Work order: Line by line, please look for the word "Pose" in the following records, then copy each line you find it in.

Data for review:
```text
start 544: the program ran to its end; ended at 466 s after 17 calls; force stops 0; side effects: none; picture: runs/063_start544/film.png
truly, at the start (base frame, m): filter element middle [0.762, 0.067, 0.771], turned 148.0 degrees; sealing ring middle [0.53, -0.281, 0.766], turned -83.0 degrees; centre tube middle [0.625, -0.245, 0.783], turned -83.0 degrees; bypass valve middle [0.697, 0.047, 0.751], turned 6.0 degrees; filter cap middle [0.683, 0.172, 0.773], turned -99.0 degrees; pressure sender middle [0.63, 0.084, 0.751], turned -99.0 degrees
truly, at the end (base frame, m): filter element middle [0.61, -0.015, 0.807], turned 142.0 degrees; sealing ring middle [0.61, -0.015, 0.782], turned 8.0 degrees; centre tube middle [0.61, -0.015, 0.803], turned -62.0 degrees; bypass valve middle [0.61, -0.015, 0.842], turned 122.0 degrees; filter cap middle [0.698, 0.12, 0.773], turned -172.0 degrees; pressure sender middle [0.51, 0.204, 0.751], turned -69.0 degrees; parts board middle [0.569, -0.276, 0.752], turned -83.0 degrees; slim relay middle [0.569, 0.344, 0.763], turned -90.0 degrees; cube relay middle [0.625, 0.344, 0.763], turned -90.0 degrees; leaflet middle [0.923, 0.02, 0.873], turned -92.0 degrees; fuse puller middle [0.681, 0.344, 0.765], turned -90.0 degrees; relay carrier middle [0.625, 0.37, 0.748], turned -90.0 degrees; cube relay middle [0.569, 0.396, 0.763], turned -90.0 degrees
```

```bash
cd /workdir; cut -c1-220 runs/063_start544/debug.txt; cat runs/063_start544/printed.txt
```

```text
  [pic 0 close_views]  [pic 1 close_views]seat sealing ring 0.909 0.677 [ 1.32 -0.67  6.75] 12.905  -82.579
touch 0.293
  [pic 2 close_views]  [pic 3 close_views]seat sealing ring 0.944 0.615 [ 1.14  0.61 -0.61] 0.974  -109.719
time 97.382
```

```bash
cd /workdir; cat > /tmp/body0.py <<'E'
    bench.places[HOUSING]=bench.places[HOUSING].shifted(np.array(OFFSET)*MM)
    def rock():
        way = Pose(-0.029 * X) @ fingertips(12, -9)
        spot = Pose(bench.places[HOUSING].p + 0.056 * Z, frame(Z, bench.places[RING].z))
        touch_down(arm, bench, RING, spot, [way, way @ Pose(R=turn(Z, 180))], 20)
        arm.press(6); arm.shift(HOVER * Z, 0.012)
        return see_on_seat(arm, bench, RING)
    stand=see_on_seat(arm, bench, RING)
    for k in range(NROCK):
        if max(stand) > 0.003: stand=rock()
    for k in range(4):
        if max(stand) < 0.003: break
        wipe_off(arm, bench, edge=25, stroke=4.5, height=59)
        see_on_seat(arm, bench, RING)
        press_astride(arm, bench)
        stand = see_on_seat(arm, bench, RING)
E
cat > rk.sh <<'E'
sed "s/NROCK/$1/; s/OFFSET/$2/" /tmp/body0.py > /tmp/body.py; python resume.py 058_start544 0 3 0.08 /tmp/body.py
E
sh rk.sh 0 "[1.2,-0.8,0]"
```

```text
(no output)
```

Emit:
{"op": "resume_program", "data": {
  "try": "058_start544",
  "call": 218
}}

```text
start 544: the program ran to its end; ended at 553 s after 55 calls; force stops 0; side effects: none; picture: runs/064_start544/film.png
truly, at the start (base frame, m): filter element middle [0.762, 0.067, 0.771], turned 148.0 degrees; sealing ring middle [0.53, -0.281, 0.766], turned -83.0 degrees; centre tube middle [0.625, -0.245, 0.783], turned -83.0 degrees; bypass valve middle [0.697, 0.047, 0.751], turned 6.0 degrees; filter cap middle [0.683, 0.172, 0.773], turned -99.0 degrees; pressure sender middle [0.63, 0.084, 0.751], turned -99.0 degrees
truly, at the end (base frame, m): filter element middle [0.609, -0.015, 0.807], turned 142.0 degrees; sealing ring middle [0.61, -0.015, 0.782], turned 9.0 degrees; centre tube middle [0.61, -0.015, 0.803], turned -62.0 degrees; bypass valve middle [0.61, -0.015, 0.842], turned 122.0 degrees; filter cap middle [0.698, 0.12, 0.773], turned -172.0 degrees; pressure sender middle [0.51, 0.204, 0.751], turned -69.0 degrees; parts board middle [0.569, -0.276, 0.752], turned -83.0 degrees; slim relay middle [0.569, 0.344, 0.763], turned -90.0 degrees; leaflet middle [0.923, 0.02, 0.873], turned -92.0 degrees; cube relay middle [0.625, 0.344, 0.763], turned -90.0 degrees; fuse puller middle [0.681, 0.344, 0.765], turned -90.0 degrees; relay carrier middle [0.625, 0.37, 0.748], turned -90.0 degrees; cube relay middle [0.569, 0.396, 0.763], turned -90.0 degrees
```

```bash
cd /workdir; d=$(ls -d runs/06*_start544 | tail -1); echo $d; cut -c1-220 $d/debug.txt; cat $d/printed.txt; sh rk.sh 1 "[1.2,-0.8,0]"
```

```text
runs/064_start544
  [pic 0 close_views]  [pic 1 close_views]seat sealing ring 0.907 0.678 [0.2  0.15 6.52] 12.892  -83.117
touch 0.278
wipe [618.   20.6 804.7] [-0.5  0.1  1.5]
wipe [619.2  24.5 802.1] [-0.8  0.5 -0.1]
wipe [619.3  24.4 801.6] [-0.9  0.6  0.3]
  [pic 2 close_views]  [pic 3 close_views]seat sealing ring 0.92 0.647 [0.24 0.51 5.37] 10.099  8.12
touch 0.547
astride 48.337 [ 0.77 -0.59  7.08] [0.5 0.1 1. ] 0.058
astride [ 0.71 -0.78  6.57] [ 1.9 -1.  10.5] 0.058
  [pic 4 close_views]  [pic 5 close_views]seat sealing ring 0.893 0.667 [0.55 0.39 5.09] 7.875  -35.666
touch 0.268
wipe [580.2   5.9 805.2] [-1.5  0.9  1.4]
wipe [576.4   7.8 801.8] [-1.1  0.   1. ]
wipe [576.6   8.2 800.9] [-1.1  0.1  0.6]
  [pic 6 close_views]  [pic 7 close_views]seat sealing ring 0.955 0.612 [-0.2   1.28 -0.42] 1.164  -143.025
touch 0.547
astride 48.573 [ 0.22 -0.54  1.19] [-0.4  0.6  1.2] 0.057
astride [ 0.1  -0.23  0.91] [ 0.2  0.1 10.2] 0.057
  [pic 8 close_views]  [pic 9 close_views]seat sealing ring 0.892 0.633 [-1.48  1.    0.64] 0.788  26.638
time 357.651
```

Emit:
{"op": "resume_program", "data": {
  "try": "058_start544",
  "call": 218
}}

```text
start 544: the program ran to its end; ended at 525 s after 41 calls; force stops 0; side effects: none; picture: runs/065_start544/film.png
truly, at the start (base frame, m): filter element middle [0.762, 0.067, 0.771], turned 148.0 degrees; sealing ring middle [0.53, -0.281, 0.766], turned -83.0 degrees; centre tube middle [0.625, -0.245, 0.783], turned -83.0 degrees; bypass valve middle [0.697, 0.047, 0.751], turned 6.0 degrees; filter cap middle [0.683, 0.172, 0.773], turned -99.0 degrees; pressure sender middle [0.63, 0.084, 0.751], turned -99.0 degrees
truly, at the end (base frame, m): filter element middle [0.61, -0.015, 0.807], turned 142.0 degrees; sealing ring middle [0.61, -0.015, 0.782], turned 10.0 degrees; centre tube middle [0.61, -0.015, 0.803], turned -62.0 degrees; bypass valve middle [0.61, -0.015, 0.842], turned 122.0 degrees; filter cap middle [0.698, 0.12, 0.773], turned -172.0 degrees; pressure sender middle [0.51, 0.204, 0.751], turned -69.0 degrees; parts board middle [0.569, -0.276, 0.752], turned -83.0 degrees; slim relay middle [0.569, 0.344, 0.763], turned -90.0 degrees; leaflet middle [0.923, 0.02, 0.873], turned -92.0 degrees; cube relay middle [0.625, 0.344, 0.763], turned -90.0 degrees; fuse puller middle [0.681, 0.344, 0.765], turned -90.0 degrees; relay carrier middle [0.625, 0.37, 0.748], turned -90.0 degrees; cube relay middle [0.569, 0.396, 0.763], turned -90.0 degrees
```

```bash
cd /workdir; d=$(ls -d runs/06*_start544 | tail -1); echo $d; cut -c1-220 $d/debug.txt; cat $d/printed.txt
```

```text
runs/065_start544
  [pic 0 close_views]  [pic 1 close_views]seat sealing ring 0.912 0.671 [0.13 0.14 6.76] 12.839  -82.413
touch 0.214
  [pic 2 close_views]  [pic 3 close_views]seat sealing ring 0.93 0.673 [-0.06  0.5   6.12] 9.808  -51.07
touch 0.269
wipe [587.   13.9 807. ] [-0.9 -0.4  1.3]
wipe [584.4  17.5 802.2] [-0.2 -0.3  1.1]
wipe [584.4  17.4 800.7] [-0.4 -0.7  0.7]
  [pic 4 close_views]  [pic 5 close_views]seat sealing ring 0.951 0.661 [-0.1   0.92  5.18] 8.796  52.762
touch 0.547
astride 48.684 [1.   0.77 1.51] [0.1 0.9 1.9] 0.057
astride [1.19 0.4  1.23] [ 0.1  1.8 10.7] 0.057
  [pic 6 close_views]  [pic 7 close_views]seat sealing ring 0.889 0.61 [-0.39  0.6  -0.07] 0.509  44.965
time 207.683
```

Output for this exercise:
        way = Pose(-0.029 * X) @ fingertips(12, -9)
        spot = Pose(bench.places[HOUSING].p + 0.056 * Z, frame(Z, bench.places[RING].z))
        touch_down(arm, bench, RING, spot, [way, way @ Pose(R=turn(Z, 180))], 20)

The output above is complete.